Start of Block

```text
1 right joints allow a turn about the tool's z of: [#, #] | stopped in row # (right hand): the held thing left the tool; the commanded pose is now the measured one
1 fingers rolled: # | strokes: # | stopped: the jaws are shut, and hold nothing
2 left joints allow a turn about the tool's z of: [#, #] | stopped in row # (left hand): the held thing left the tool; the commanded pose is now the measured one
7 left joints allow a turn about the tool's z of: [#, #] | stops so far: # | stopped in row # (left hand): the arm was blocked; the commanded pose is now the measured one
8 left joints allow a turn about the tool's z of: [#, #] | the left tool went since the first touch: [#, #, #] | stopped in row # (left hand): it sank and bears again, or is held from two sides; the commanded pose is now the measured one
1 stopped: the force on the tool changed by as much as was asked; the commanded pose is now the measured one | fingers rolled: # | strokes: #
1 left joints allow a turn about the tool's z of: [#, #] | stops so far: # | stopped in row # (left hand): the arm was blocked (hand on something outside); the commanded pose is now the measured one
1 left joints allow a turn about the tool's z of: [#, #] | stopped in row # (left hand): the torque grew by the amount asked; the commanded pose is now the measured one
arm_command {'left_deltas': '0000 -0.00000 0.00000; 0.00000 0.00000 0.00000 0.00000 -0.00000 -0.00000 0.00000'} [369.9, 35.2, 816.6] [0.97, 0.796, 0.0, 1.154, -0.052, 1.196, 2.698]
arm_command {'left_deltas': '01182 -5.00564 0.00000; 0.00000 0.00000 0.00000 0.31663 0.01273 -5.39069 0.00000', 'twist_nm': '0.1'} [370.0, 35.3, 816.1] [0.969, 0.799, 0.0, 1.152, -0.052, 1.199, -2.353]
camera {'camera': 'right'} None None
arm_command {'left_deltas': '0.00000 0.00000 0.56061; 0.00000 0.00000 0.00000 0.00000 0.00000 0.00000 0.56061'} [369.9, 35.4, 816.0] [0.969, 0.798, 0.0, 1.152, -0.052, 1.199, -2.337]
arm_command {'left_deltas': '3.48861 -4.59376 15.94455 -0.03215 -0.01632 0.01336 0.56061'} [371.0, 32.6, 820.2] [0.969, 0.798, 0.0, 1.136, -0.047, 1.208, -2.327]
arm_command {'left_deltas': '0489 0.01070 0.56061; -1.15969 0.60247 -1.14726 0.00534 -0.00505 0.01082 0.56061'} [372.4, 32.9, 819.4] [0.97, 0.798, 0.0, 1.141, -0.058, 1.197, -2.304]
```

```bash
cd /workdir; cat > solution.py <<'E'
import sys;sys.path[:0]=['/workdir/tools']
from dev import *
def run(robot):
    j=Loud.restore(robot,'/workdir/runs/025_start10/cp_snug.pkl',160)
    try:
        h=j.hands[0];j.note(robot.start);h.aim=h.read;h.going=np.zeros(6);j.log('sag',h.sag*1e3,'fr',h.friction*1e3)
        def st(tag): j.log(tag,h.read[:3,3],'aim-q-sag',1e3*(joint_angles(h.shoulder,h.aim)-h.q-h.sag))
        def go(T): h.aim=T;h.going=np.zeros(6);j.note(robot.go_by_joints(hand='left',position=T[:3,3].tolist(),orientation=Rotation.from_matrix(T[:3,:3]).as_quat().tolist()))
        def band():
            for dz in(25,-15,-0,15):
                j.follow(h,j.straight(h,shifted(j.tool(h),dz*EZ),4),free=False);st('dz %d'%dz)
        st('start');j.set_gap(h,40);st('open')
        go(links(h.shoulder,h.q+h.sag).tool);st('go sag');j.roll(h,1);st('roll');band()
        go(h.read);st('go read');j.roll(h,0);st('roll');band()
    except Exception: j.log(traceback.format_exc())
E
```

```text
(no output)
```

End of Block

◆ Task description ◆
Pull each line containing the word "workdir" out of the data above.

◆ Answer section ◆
cd /workdir; cat > solution.py <<'E'
import sys;sys.path[:0]=['/workdir/tools']
    j=Loud.restore(robot,'/workdir/runs/025_start10/cp_snug.pkl',160)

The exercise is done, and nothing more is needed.